On Proportionality

There is a tendency, in moments of crisis, to reduce the law of armed conflict to slogans—invoked, cited, and just as quickly dismissed. Yet the principle of proportionality, codified in Additional Protocol I to the Geneva Conventions, is neither rhetorical ornament nor bureaucratic formality. It is a binding constraint. It requires that anticipated civilian harm not be excessive in relation to the concrete and direct military advantage gained. That standard is not abstract. It is the line that separates lawful military action from collective punishment—and it is the line now under strain in the recent strikes on Iran.

At issue is the nature of the targets themselves. Steel production complexes and pharmaceutical research facilities are, by any conventional reading, dual-use assets: they sustain civilian economies while retaining potential military application. That classification, however, does not grant a blank check. When strikes level factories employing thousands of ordinary Iranians, disrupt power grids that keep hospitals operational, and constrict energy flows that underpin national recovery, the civilian consequences become difficult to relegate to the language of “collateral damage.” Independent reporting already points to rolling blackouts, fractured medical supply chains, and deepening economic contraction in a country whose fiscal outlook was precarious even before the first missile struck.

Within U.S. and Israeli defense circles, a different argument prevails.
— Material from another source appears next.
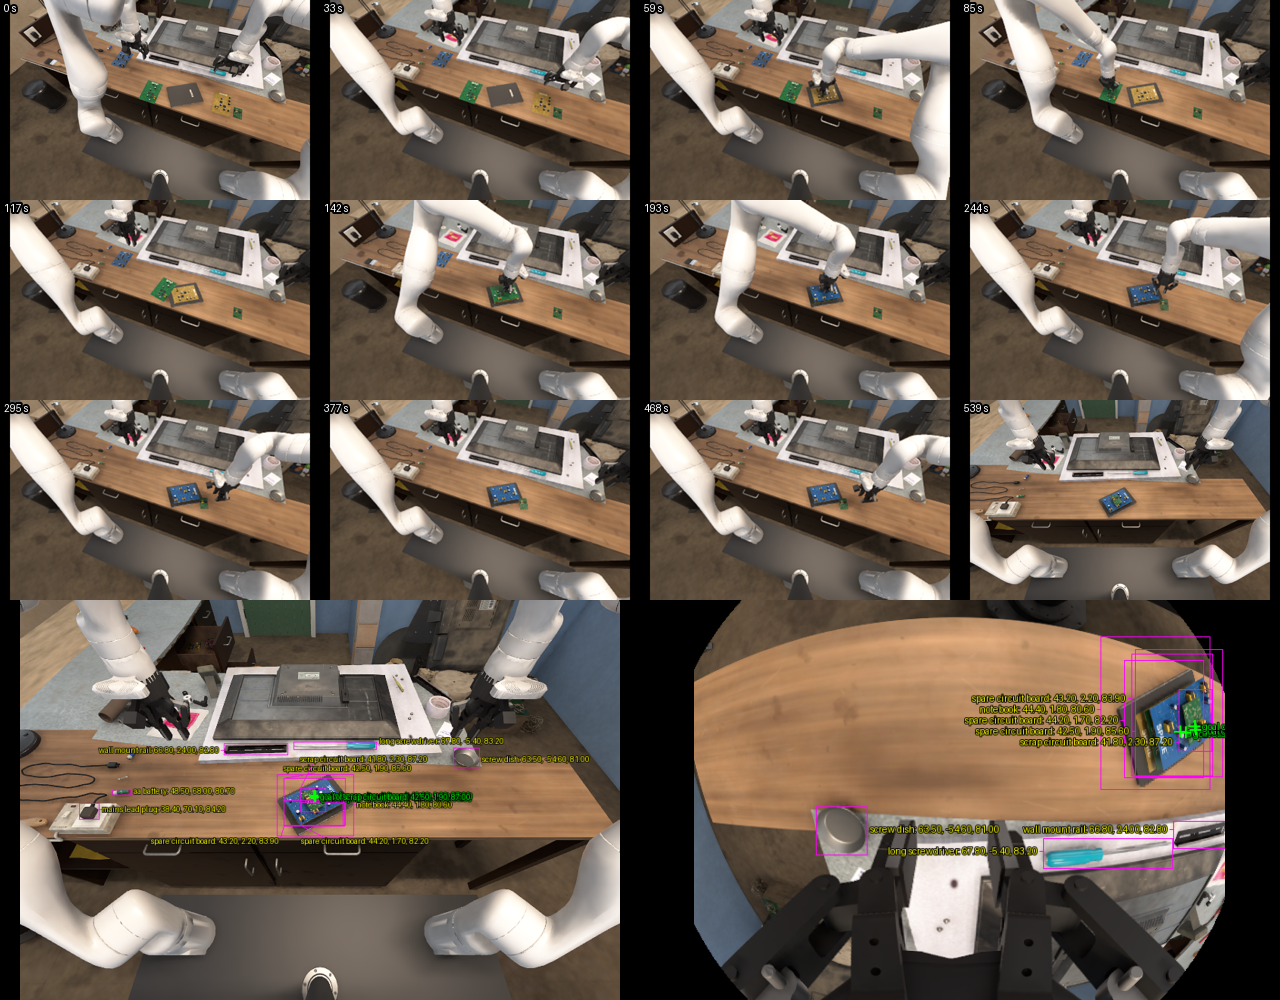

Proportionality, they contend, is satisfied precisely because these targets contribute to Iran’s war-making capacity. The destruction of major steel facilities does more than impede industrial output; it constrains the logistical backbone of the Islamic Revolutionary Guard Corps. Intelligence leaks further suggest that at least one pharmaceutical site was linked to the production of chemical precursors, placing it—if substantiated—within the category of legitimate military objectives. Energy infrastructure, meanwhile, is framed as a lawful target in a conflict where Iran has itself leveraged oil chokepoints as instruments of coercion. On this view, the strikes are not punitive but preventative: an exercise in self-defense against both kinetic and economic threats.

Yet this reasoning has drawn sharp scrutiny from legal scholars and humanitarian organizations. The International Committee of the Red Cross, alongside several United Nations rapporteurs, has warned that an expansive interpretation of “effective contribution to military action” risks eroding the foundational distinction between civilian and military objects. If nearly any industrial activity can be construed as war-sustaining, then the category of protected civilian infrastructure begins to collapse. Recent history offers cautionary parallels—from the systematic targeting of industrial zones in Syria to the destruction of agricultural and export infrastructure in Ukraine—where similar justifications paved the way for broader campaigns of economic attrition against civilian populations. The strikes in Isfahan may not yet approach that scale, but they test the elasticity of the norm at a moment when international consensus is already fraying. Even among European allies, quiet questions are emerging: is the campaign still calibrated to military necessity, or drifting toward coercive punishment?

Beyond legality lies strategy, and here the calculus grows more uncertain. The sustained degradation of Iran’s industrial and energy base may yield short-term military advantages, but it also risks entrenching long-term instability. A weakened steel sector translates into unemployment and economic dislocation; a damaged pharmaceutical industry into shortages that directly affect public health. Such conditions rarely produce moderation. More often, they incubate grievance. History offers a stark contrast: where postwar reconstruction was prioritized, as in the Marshall Plan, stability followed; where recovery capacity was crippled, resentment and revanchism took root. In today’s networked battlespace—defined by proxy militias, cyber capabilities, and low-cost drone warfare—those grievances do not remain contained. They are weaponized.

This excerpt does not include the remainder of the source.